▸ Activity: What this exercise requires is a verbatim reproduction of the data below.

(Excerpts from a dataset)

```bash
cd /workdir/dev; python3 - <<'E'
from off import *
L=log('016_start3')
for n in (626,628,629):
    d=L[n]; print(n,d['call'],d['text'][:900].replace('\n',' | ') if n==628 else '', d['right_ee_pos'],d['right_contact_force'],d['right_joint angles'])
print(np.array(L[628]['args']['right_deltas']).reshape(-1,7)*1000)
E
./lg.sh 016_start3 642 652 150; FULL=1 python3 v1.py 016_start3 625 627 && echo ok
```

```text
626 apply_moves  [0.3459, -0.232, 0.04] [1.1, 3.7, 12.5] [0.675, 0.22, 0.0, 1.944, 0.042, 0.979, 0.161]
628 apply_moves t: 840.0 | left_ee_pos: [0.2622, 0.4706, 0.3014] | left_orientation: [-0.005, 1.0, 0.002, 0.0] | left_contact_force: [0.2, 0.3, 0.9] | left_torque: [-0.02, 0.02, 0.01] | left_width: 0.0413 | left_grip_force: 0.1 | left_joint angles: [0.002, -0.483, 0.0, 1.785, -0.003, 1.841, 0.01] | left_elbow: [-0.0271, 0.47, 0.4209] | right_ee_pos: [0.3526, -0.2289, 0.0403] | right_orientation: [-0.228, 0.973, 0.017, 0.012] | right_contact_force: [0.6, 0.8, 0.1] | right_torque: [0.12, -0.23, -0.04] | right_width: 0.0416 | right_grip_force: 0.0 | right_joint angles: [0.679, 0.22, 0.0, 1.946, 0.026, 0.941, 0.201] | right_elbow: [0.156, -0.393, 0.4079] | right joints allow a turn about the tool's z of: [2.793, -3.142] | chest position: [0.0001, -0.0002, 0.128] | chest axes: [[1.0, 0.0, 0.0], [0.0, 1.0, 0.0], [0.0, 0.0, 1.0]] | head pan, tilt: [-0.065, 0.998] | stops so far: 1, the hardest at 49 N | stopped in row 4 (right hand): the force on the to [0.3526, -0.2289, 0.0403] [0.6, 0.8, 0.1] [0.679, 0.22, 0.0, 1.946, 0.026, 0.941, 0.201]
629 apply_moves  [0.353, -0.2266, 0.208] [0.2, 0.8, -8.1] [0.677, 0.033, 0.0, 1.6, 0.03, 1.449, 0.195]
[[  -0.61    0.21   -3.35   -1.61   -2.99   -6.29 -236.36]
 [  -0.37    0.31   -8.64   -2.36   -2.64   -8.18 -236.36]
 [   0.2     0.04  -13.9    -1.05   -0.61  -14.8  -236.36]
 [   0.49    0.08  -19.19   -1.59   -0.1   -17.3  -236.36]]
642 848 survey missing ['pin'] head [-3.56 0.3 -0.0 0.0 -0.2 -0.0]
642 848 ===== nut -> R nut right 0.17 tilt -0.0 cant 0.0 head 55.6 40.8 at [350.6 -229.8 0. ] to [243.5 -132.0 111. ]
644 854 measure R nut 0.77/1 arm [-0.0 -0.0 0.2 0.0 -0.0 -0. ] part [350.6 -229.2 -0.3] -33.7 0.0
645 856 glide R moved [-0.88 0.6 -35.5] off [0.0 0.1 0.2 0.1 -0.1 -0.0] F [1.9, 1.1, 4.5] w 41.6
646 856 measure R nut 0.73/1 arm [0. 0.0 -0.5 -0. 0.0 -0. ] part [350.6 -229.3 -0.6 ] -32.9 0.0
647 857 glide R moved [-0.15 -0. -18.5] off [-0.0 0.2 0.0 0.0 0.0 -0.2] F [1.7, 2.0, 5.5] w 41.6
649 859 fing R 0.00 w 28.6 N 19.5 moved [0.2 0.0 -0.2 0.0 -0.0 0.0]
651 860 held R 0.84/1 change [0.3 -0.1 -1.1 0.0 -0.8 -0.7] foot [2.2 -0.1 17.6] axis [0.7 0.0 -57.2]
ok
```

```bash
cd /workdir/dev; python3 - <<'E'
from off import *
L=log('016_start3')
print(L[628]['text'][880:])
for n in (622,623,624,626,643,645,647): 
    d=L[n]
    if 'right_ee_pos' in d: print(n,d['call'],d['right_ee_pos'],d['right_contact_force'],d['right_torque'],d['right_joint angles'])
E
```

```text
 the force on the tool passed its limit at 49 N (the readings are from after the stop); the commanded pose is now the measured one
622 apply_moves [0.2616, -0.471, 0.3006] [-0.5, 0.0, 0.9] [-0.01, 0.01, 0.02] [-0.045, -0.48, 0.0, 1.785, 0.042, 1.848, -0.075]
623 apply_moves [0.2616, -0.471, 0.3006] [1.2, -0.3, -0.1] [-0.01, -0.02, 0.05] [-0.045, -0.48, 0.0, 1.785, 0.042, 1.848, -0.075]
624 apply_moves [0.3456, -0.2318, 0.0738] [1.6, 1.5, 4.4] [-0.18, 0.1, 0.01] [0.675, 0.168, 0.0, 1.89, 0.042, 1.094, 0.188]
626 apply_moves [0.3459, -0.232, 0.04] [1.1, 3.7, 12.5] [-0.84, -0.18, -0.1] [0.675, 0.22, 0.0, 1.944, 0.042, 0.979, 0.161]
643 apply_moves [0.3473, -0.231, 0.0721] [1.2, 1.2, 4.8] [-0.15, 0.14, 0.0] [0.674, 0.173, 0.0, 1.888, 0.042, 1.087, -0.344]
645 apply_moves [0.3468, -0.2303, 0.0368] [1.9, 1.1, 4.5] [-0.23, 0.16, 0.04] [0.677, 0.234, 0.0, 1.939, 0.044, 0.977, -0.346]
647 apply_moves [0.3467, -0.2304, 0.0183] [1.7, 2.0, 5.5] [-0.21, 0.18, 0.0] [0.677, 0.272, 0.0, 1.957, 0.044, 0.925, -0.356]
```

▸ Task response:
```bash
cd /workdir/dev; python3 - <<'E'
from off import *
L=log('016_start3')
for n in (626,628,629):
    d=L[n]; print(n,d['call'],d['text'][:900].replace('\n',' | ') if n==628 else '', d['right_ee_pos'],d['right_contact_force'],d['right_joint angles'])
print(np.array(L[628]['args']['right_deltas']).reshape(-1,7)*1000)
E
./lg.sh 016_start3 642 652 150; FULL=1 python3 v1.py 016_start3 625 627 && echo ok
```

```text
626 apply_moves  [0.3459, -0.232, 0.04] [1.1, 3.7, 12.5] [0.675, 0.22, 0.0, 1.944, 0.042, 0.979, 0.161]
628 apply_moves t: 840.0 | left_ee_pos: [0.2622, 0.4706, 0.3014] | left_orientation: [-0.005, 1.0, 0.002, 0.0] | left_contact_force: [0.2, 0.3, 0.9] | left_torque: [-0.02, 0.02, 0.01] | left_width: 0.0413 | left_grip_force: 0.1 | left_joint angles: [0.002, -0.483, 0.0, 1.785, -0.003, 1.841, 0.01] | left_elbow: [-0.0271, 0.47, 0.4209] | right_ee_pos: [0.3526, -0.2289, 0.0403] | right_orientation: [-0.228, 0.973, 0.017, 0.012] | right_contact_force: [0.6, 0.8, 0.1] | right_torque: [0.12, -0.23, -0.04] | right_width: 0.0416 | right_grip_force: 0.0 | right_joint angles: [0.679, 0.22, 0.0, 1.946, 0.026, 0.941, 0.201] | right_elbow: [0.156, -0.393, 0.4079] | right joints allow a turn about the tool's z of: [2.793, -3.142] | chest position: [0.0001, -0.0002, 0.128] | chest axes: [[1.0, 0.0, 0.0], [0.0, 1.0, 0.0], [0.0, 0.0, 1.0]] | head pan, tilt: [-0.065, 0.998] | stops so far: 1, the hardest at 49 N | stopped in row 4 (right hand): the force on the to [0.3526, -0.2289, 0.0403] [0.6, 0.8, 0.1] [0.679, 0.22, 0.0, 1.946, 0.026, 0.941, 0.201]
629 apply_moves  [0.353, -0.2266, 0.208] [0.2, 0.8, -8.1] [0.677, 0.033, 0.0, 1.6, 0.03, 1.449, 0.195]
[[  -0.61    0.21   -3.35   -1.61   -2.99   -6.29 -236.36]
 [  -0.37    0.31   -8.64   -2.36   -2.64   -8.18 -236.36]
 [   0.2     0.04  -13.9    -1.05   -0.61  -14.8  -236.36]
 [   0.49    0.08  -19.19   -1.59   -0.1   -17.3  -236.36]]
642 848 survey missing ['pin'] head [-3.56 0.3 -0.0 0.0 -0.2 -0.0]
642 848 ===== nut -> R nut right 0.17 tilt -0.0 cant 0.0 head 55.6 40.8 at [350.6 -229.8 0. ] to [243.5 -132.0 111. ]
644 854 measure R nut 0.77/1 arm [-0.0 -0.0 0.2 0.0 -0.0 -0. ] part [350.6 -229.2 -0.3] -33.7 0.0
645 856 glide R moved [-0.88 0.6 -35.5] off [0.0 0.1 0.2 0.1 -0.1 -0.0] F [1.9, 1.1, 4.5] w 41.6
646 856 measure R nut 0.73/1 arm [0. 0.0 -0.5 -0. 0.0 -0. ] part [350.6 -229.3 -0.6 ] -32.9 0.0
647 857 glide R moved [-0.15 -0. -18.5] off [-0.0 0.2 0.0 0.0 0.0 -0.2] F [1.7, 2.0, 5.5] w 41.6
649 859 fing R 0.00 w 28.6 N 19.5 moved [0.2 0.0 -0.2 0.0 -0.0 0.0]
651 860 held R 0.84/1 change [0.3 -0.1 -1.1 0.0 -0.8 -0.7] foot [2.2 -0.1 17.6] axis [0.7 0.0 -57.2]
ok
```

```bash
cd /workdir/dev; python3 - <<'E'
from off import *
L=log('016_start3')
print(L[628]['text'][880:])
for n in (622,623,624,626,643,645,647): 
    d=L[n]
    if 'right_ee_pos' in d: print(n,d['call'],d['right_ee_pos'],d['right_contact_force'],d['right_torque'],d['right_joint angles'])
E
```

```text
 the force on the tool passed its limit at 49 N (the readings are from after the stop); the commanded pose is now the measured one
622 apply_moves [0.2616, -0.471, 0.3006] [-0.5, 0.0, 0.9] [-0.01, 0.01, 0.02] [-0.045, -0.48, 0.0, 1.785, 0.042, 1.848, -0.075]
623 apply_moves [0.2616, -0.471, 0.3006] [1.2, -0.3, -0.1] [-0.01, -0.02, 0.05] [-0.045, -0.48, 0.0, 1.785, 0.042, 1.848, -0.075]
624 apply_moves [0.3456, -0.2318, 0.0738] [1.6, 1.5, 4.4] [-0.18, 0.1, 0.01] [0.675, 0.168, 0.0, 1.89, 0.042, 1.094, 0.188]
626 apply_moves [0.3459, -0.232, 0.04] [1.1, 3.7, 12.5] [-0.84, -0.18, -0.1] [0.675, 0.22, 0.0, 1.944, 0.042, 0.979, 0.161]
643 apply_moves [0.3473, -0.231, 0.0721] [1.2, 1.2, 4.8] [-0.15, 0.14, 0.0] [0.674, 0.173, 0.0, 1.888, 0.042, 1.087, -0.344]
645 apply_moves [0.3468, -0.2303, 0.0368] [1.9, 1.1, 4.5] [-0.23, 0.16, 0.04] [0.677, 0.234, 0.0, 1.939, 0.044, 0.977, -0.346]
647 apply_moves [0.3467, -0.2304, 0.0183] [1.7, 2.0, 5.5] [-0.21, 0.18, 0.0] [0.677, 0.272, 0.0, 1.957, 0.044, 0.925, -0.356]
```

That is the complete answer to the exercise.